One plausible scenario being painted is that bitcoin mining will be pushed to energy-scarce regions of the world. Miners will have to migrate to places with the cheapest and most abundant electricity globally, such as Paraguay or Bhutan. Some even suggest that bitcoin mining will gradually shift from a private business to a national "privilege."

Countries that have accumulated large bitcoin reserves, such as Bhutan, El Salvador, or even the United States, will not be able to accept the risk of their networks being attacked. In that case, bitcoin mining will no longer be simply a matter of profit and loss for businesses, but a national security issue. "People might even mine bitcoin at a loss," Meltem Demirrors commented, because maintaining the network now means protecting national assets.

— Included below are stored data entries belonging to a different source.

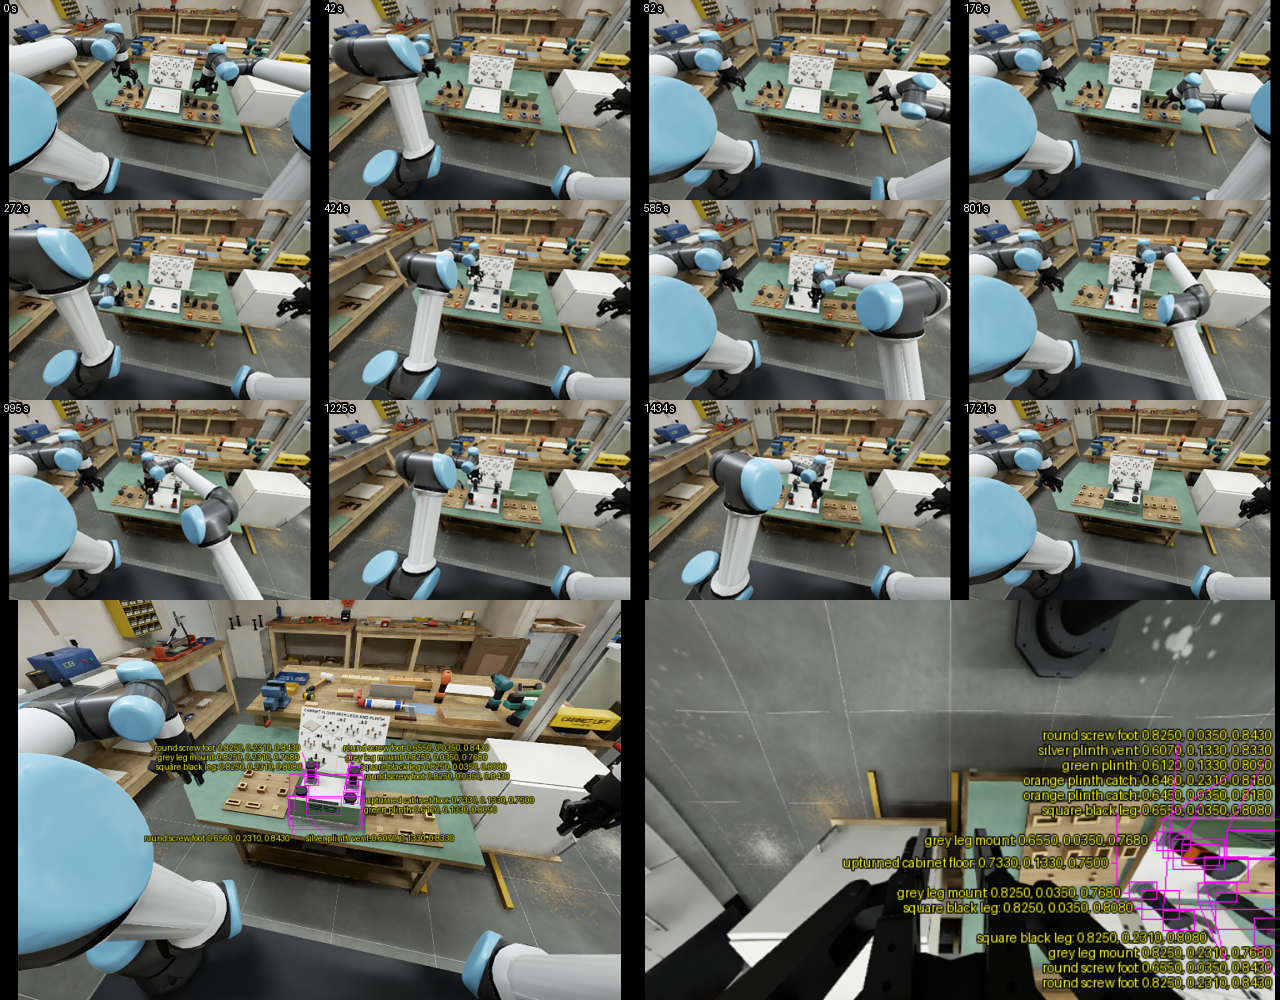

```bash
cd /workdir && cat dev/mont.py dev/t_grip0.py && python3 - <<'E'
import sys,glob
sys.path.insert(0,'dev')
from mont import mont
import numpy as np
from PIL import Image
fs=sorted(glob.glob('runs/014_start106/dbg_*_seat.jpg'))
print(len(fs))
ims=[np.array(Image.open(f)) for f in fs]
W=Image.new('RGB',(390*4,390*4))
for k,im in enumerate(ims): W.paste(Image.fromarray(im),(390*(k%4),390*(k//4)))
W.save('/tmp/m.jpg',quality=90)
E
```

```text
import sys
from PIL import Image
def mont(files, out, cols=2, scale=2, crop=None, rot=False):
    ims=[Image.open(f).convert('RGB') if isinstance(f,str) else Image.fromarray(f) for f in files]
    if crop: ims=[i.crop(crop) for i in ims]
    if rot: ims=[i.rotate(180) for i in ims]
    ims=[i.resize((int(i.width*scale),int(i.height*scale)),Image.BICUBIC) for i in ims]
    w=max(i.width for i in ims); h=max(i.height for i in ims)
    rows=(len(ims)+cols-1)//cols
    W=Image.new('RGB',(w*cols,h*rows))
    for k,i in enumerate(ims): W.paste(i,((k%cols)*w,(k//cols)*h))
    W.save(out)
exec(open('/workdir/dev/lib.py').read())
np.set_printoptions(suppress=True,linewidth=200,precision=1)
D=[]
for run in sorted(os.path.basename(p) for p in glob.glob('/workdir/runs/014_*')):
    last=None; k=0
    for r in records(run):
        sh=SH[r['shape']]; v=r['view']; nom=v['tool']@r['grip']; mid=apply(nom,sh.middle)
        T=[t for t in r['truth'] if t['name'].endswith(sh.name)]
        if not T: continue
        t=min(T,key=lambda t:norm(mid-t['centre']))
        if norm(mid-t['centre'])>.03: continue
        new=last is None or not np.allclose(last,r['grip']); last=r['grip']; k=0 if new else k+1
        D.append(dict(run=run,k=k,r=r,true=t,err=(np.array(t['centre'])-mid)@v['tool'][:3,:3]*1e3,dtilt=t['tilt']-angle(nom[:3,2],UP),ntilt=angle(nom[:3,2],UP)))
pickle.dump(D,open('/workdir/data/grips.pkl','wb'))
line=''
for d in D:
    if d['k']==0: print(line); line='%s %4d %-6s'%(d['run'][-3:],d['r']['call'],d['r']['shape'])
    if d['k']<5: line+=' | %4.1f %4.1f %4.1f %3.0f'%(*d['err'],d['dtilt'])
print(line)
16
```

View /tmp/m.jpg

The great "migration" from bitcoin to AI is not just a story about profit-seeking; it's reshaping both of these cutting-edge industries of the 21st century. Bitcoin mining operations, once considered electricity-guzzling "culprits," are now becoming indispensable building blocks for the rise of artificial intelligence.

Conversely, Bitcoin is perhaps entering a new, more challenging phase of maturity, where only the strongest, or the most powerful nations, will have the right to wield the digital gold pickaxe.